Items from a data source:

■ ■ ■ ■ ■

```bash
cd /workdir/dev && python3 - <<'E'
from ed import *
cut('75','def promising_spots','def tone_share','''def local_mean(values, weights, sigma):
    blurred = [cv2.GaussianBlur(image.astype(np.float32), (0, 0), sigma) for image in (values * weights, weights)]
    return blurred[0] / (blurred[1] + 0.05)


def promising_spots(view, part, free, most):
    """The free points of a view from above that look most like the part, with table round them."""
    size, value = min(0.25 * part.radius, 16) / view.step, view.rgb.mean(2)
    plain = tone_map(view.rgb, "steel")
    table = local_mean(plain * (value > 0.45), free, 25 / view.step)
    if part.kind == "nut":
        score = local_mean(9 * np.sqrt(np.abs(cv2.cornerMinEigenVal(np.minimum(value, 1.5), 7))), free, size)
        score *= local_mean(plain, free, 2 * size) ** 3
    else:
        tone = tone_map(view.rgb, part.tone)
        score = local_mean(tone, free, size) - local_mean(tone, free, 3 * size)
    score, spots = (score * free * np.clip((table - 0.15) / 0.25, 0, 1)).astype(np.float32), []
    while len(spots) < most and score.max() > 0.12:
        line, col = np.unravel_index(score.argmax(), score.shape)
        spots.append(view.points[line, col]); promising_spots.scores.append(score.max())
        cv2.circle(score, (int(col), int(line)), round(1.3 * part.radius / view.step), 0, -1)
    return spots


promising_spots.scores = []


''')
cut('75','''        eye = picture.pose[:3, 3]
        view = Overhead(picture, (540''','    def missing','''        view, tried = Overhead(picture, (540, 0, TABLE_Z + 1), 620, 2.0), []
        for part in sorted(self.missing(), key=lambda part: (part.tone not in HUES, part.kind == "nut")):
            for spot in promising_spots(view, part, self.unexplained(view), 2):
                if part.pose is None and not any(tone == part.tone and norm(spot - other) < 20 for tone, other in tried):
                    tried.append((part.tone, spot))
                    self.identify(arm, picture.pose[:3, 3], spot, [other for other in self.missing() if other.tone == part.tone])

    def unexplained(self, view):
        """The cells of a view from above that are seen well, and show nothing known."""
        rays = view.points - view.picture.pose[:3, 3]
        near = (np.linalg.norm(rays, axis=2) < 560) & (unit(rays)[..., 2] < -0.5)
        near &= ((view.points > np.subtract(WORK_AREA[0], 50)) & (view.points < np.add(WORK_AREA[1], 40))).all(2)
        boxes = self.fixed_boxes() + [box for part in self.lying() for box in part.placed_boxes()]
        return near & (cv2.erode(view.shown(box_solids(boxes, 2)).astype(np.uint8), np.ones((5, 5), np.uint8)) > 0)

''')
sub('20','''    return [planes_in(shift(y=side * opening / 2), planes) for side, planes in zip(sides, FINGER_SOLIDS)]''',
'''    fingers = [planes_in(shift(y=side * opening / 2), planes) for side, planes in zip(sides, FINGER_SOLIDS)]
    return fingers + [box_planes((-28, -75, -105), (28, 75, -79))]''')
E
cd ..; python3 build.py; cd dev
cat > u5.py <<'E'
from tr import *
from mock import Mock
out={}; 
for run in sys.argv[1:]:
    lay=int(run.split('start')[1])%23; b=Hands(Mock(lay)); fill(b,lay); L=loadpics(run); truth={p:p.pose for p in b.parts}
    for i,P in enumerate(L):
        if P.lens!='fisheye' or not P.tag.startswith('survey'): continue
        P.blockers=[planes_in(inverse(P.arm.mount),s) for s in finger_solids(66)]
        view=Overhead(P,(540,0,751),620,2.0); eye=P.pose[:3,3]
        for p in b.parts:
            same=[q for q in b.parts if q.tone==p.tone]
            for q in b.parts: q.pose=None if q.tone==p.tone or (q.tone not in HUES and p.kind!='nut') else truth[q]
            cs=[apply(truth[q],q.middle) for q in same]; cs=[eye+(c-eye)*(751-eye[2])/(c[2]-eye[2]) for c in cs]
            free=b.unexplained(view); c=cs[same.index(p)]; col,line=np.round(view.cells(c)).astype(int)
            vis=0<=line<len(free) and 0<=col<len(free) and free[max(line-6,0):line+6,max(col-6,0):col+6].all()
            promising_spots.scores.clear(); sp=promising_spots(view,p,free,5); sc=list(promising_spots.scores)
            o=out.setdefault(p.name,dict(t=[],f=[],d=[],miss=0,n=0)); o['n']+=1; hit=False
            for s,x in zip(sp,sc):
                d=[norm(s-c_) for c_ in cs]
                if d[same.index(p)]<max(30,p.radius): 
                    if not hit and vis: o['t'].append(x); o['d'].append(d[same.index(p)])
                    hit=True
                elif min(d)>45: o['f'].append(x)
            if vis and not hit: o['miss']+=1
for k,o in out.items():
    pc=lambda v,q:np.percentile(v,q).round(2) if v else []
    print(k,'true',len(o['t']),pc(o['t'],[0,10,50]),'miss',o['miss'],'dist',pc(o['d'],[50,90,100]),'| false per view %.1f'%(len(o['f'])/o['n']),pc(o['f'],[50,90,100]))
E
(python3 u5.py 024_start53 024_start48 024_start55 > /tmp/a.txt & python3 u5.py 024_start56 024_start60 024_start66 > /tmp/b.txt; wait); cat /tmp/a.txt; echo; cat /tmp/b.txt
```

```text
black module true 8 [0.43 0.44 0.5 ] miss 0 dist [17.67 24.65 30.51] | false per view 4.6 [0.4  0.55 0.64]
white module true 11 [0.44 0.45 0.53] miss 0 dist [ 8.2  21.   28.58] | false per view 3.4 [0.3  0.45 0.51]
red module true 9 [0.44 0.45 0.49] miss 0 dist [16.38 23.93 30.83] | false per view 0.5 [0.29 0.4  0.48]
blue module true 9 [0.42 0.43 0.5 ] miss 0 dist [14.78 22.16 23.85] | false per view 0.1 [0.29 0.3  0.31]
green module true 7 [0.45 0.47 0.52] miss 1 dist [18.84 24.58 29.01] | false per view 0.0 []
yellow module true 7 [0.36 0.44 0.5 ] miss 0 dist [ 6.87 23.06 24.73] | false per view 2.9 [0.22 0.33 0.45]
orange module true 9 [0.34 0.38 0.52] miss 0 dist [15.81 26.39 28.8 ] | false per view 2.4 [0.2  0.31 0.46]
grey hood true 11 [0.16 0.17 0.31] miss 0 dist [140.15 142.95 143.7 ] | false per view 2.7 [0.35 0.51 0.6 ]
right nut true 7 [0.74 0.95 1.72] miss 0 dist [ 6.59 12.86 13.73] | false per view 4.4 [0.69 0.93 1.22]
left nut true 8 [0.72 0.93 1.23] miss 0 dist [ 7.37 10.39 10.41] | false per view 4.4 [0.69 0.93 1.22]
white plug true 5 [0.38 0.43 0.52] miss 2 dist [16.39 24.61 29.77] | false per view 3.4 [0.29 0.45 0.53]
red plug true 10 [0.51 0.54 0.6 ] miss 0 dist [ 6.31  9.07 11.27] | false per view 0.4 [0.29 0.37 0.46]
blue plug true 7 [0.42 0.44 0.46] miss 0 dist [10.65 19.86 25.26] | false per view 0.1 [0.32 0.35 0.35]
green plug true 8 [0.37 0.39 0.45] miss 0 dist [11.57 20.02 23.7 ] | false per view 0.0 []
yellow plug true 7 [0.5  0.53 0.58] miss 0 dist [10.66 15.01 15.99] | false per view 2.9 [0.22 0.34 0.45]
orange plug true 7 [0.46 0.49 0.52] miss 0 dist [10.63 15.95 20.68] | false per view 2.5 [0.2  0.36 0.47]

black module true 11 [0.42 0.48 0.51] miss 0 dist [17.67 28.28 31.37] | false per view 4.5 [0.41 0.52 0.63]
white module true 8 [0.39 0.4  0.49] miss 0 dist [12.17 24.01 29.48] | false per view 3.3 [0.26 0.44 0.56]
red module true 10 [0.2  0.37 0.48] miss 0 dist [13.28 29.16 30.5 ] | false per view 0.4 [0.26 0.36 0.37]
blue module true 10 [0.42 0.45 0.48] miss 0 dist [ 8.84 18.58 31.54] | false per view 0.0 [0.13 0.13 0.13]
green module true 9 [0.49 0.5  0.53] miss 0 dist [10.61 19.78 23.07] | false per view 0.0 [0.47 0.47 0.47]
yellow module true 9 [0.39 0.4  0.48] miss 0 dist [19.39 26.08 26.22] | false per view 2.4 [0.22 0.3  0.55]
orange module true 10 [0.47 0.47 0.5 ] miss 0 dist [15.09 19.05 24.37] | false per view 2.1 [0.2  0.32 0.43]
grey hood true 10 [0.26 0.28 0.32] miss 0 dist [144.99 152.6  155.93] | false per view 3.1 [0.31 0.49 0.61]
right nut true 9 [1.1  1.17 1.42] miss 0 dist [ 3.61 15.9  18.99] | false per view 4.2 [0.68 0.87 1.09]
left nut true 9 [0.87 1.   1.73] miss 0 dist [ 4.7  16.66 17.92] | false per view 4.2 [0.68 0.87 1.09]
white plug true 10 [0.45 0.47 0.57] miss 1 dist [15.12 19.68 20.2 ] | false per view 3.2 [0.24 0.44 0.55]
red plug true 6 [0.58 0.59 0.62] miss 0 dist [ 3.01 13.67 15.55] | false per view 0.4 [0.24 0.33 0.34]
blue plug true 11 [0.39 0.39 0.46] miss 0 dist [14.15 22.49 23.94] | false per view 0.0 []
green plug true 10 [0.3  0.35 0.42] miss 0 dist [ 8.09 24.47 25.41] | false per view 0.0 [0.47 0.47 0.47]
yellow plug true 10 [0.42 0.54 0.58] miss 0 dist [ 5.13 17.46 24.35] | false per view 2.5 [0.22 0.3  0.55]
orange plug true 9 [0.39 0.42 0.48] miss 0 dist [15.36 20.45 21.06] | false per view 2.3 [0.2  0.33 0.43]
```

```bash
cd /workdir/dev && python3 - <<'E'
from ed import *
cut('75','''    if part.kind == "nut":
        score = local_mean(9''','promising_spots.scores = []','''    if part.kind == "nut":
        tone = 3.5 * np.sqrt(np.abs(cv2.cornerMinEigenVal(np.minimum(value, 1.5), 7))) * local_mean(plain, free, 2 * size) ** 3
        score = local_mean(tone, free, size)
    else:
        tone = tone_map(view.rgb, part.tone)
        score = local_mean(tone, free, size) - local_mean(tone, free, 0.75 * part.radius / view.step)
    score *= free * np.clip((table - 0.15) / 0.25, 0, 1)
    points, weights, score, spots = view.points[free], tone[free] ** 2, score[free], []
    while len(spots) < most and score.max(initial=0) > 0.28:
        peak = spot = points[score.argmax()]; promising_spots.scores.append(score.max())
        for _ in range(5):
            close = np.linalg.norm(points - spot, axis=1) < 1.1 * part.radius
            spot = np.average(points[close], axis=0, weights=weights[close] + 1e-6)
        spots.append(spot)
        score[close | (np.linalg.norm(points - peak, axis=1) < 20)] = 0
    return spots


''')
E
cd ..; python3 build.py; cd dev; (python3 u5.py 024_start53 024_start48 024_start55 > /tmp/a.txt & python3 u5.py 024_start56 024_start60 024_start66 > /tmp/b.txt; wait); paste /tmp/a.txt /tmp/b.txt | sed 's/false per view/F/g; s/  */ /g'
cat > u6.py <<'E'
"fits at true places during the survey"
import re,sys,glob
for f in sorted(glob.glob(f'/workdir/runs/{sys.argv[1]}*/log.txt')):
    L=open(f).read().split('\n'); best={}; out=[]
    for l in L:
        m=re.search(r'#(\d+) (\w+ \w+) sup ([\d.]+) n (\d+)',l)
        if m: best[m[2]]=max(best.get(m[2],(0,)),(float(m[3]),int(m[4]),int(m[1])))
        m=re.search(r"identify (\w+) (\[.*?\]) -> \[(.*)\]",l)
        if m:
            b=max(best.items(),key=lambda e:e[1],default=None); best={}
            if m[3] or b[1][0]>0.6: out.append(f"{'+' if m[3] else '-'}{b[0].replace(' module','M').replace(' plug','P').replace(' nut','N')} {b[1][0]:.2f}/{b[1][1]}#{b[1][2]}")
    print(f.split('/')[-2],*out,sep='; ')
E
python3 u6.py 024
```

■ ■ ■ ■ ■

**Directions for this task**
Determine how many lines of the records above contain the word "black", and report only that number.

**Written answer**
2